The WHO Global Study is identical to the ‘natural origin’ theory that Peter Daszak has been instrumental in propagating. The WHO study stated:
“As soon as the first cases of COVID-19 were reported in late December 2019, investigations were conducted to understand the epidemiology of COVID-19 and the original source of the outbreak. A large proportion of the initial cases in late December 2019 and early January 2020 had a direct link to the Huanan Wholesale Seafood Market in Wuhan City, where seafood, wild, and farmed animal species were sold. Many of the initial patients were either stall owners, market employees, or regular visitors to this market. Environmental samples taken from this market in December 2019 tested positive for SARS-CoV-2, further suggesting that the market in Wuhan City was the source of this outbreak or played a role in the initial amplification of the outbreak. The market was closed on 1 January 2020 and was cleaned and disinfected. The virus could have been introduced into the human population from an animal source in the market or an infected human could have introduced the virus to the market and the virus may have then been amplified in the market environment
Subsequent investigations into the first human cases have determined that they had onset of symptoms around 1 December 2019. However, these cases had no direct link to the Huanan Wholesale Seafood Market and they may therefore have been infected in November through contact with earlier undetected cases (incubation time between date of exposure and date of symptom onset can be up to 14 days). Additional studies are ongoing to as whether unrecognized infections in humans may have happened as early as mid-November 2019
At this stage, it is not possible to determine precisely how humans in China were initially infected with SARS-CoV-2. However, all available evidence suggests that SARS-CoV-2 has a natural animal origin and is not a manipulated or constructed virus. SARS- CoV-2 virus most probably has its ecological reservoir in bats.

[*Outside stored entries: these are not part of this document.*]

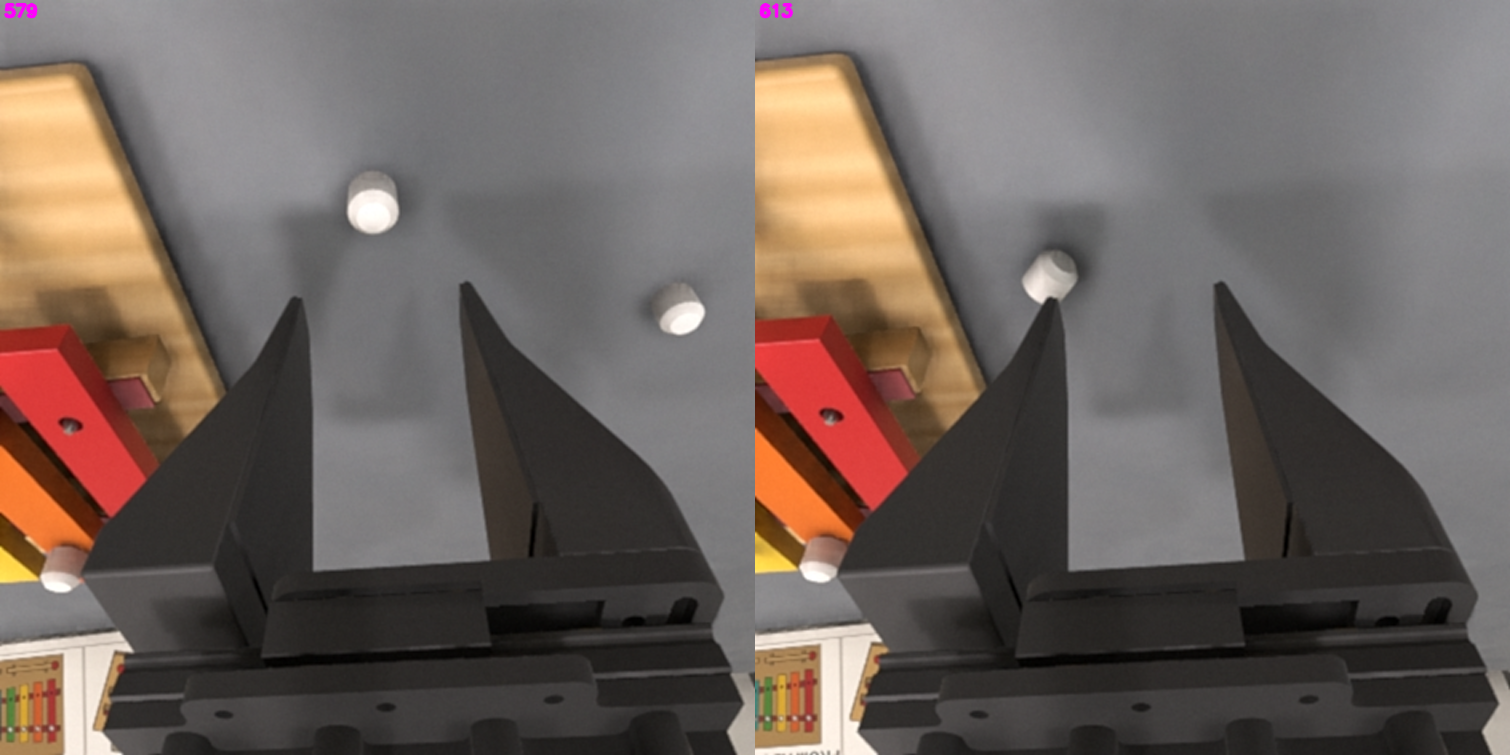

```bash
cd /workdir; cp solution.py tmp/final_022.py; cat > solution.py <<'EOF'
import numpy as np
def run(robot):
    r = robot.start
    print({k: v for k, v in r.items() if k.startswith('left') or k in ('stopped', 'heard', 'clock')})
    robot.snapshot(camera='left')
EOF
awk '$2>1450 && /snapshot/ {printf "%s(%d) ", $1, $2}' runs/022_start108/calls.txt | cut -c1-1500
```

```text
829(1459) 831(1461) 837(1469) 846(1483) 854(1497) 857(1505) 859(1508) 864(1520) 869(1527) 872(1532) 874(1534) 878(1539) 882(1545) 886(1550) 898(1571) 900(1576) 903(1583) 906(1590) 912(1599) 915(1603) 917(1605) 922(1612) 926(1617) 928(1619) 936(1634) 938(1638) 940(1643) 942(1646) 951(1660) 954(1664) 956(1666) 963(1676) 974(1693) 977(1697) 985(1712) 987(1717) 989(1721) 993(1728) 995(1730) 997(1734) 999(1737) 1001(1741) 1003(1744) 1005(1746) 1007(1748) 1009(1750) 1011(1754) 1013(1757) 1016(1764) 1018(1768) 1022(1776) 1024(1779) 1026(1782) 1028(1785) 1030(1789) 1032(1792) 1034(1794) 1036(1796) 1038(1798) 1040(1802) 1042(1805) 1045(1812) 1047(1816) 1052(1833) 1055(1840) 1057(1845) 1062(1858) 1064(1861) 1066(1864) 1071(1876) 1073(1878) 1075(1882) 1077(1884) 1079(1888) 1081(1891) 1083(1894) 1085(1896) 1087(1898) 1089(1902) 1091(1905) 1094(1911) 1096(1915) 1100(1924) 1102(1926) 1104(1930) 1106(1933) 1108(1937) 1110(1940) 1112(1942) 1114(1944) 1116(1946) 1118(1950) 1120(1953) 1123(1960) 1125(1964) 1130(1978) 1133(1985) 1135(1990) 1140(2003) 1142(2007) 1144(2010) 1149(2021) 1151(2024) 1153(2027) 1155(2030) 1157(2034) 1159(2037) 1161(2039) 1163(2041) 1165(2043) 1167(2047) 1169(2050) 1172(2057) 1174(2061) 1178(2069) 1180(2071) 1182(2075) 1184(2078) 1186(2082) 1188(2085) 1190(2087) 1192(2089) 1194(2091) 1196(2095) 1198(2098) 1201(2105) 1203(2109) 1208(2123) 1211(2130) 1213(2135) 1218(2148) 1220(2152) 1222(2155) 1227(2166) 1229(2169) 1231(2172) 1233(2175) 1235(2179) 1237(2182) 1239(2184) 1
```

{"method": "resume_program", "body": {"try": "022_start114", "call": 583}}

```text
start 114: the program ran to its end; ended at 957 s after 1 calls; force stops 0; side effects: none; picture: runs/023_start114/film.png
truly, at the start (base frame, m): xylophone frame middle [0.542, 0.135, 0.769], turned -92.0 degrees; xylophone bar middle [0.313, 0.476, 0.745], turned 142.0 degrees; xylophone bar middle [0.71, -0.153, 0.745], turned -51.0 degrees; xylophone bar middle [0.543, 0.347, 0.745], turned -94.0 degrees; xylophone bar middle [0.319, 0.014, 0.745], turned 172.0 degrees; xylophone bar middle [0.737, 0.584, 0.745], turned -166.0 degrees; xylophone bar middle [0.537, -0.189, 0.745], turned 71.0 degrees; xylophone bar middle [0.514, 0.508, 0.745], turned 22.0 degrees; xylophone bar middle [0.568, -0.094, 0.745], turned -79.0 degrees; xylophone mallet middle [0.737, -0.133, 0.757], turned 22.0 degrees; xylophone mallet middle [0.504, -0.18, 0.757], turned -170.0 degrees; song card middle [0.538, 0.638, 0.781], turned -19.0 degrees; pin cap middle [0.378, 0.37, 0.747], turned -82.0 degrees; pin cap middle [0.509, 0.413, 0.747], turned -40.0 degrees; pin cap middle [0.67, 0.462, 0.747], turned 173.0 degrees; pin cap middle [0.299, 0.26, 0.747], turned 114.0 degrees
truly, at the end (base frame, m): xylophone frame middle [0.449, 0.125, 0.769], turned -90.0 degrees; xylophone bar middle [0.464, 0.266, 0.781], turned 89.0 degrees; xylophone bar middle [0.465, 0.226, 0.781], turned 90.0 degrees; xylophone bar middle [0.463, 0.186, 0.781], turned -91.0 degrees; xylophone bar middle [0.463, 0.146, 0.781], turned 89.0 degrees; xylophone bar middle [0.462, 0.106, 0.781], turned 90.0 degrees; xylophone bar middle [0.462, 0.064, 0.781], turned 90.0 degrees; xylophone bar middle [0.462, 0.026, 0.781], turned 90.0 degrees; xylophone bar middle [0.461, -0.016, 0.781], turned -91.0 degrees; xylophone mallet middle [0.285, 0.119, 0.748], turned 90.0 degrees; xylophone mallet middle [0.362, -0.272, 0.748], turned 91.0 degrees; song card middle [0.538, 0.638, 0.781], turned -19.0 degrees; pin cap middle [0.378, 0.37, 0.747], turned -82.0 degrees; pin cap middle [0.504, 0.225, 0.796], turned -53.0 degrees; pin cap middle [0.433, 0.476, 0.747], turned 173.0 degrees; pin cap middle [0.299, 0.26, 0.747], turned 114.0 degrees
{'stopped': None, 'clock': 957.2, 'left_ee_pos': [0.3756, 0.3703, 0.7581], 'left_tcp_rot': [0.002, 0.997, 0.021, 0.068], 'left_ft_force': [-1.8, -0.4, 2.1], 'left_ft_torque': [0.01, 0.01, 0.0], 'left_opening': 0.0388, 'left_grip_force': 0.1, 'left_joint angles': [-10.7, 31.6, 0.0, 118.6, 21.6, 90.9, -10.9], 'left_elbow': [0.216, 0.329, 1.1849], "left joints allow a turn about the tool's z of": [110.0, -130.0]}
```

The appointment of Peter Daszak on the WHO Global Study team of scientists investigating the Origins of SARS-CoV-2 is highly questionable and was a clear conflict of interest. Peter Daszak pushed the ‘natural origin’ theory at the onset with a group of scientists and did so in the WHO study too.
Last week, speaking at the global media press briefing, the Director-General of the World Health Organisation, Dr. Tedros Adhanom Ghebreyesu, said, that there has been a ‘premature push’ to rule out the theory that the virus might have escaped from a Chinese government lab in Wuhan. Investigating into the origins of the COVID-19 pandemic in China was being hampered by the lack of raw data on the first few days of the spread there and urged it to be transparent. “We ask China to be transparent and open and to cooperate. We owe it to the millions who suffered and the millions who died to know what happened,” he said.
Interestingly, Dr. Tedros’s views contradict the WHO Investigation panel that conducted the first study into the origin of the COVID-19 pandemic in Wuhan, China. “Introduction through a laboratory incident was considered to be an extremely unlikely pathway,” reported the WHO Investigation Study on which Peter Daszak was a member.